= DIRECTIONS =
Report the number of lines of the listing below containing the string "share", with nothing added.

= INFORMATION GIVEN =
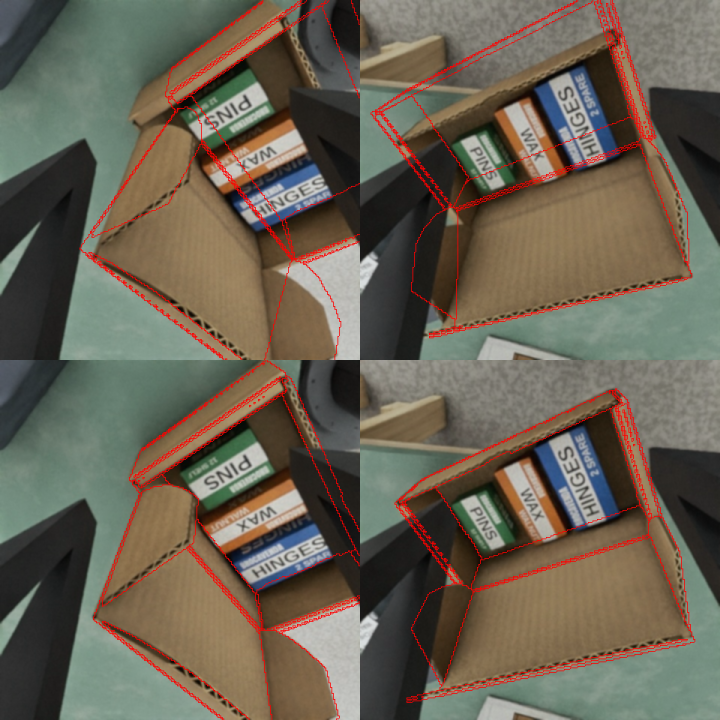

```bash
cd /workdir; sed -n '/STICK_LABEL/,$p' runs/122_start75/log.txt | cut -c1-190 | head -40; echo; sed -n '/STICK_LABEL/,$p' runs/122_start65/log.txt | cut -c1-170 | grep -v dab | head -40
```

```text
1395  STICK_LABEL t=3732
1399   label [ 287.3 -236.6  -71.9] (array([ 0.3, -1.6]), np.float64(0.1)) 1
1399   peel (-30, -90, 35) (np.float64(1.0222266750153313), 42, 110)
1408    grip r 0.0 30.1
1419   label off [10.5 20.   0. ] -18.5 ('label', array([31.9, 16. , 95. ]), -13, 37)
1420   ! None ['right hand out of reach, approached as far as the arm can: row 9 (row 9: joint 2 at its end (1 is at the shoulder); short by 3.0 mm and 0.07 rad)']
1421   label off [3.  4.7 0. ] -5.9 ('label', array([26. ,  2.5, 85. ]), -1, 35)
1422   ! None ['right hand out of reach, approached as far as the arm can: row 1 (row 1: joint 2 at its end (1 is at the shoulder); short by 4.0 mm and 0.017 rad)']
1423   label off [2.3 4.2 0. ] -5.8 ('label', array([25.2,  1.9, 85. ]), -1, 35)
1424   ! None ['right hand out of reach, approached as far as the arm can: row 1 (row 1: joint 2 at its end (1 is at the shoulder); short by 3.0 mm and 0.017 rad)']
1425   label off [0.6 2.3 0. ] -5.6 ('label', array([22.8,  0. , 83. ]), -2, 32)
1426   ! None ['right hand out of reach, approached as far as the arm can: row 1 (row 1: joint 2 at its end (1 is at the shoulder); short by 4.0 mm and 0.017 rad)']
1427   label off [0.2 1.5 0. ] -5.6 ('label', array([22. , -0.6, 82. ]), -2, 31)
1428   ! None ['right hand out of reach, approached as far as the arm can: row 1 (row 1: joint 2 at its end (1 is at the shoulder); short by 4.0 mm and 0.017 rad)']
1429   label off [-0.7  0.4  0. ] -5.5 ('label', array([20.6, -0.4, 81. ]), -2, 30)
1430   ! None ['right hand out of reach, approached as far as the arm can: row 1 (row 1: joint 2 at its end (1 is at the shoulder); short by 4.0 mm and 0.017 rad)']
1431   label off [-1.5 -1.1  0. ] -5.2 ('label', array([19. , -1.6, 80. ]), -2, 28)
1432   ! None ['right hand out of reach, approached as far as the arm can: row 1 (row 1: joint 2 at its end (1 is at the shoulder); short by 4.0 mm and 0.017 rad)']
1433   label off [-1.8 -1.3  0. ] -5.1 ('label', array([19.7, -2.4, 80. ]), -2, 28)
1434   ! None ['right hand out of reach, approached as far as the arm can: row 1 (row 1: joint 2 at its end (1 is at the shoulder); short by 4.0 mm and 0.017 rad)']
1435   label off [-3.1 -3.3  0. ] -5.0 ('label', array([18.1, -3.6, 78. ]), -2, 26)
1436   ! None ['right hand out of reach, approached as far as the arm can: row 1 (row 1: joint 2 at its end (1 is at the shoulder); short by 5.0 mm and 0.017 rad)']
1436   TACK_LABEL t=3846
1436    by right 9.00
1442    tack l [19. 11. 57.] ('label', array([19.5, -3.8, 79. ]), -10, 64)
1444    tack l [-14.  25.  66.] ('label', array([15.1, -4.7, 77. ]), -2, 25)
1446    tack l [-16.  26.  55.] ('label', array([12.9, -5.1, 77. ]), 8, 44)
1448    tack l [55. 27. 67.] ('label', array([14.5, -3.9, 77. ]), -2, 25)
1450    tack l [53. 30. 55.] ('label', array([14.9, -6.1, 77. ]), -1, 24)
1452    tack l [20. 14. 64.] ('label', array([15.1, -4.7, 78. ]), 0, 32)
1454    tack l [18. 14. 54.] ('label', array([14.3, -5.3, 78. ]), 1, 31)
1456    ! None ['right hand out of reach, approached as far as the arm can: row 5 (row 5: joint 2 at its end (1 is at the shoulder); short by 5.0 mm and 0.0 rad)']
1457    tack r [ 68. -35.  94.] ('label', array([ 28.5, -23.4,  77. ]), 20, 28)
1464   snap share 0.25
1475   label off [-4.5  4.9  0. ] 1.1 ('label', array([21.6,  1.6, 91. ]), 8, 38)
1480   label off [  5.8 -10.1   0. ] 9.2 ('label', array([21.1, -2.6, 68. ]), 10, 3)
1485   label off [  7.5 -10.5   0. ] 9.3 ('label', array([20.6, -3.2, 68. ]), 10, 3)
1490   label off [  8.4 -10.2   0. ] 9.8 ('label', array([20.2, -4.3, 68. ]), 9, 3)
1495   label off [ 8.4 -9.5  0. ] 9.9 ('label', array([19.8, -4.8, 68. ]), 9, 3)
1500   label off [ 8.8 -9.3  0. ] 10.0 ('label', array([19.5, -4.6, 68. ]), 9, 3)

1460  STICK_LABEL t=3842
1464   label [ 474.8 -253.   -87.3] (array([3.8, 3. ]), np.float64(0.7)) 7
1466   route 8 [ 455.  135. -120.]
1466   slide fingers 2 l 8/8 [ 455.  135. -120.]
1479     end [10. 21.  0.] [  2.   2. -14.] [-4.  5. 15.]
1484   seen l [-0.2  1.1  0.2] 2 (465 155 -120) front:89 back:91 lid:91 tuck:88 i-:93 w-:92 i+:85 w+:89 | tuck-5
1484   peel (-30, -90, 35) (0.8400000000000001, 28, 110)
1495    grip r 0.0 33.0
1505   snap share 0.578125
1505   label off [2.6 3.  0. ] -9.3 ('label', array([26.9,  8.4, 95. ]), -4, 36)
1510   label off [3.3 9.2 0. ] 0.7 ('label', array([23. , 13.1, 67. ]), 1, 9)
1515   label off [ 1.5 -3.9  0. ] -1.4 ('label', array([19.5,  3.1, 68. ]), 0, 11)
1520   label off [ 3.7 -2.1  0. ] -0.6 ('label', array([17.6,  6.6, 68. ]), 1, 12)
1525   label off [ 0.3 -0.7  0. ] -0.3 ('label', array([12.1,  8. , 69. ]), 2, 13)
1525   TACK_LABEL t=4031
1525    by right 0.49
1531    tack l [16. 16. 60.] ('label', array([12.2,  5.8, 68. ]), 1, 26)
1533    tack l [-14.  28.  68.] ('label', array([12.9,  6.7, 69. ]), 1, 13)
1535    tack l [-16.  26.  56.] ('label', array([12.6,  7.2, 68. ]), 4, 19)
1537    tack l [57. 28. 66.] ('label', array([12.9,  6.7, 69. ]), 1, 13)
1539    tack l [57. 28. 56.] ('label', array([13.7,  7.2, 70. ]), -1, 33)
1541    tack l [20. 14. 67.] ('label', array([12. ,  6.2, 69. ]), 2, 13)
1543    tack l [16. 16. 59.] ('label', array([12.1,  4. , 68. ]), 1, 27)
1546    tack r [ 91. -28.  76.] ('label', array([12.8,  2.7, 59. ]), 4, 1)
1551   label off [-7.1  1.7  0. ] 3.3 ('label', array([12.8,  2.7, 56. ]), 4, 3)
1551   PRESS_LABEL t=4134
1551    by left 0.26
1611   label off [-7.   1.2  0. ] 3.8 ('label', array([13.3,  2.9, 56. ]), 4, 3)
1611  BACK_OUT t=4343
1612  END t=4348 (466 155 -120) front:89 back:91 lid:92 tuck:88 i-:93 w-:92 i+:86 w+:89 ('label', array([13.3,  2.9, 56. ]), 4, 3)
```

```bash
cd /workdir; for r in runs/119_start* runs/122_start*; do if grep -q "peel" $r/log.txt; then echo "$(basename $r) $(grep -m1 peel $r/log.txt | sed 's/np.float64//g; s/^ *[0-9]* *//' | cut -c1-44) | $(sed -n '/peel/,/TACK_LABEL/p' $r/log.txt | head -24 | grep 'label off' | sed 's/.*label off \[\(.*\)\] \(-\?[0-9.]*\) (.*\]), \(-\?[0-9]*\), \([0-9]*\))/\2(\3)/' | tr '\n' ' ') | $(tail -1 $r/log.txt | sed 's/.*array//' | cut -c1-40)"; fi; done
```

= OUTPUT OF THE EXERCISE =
2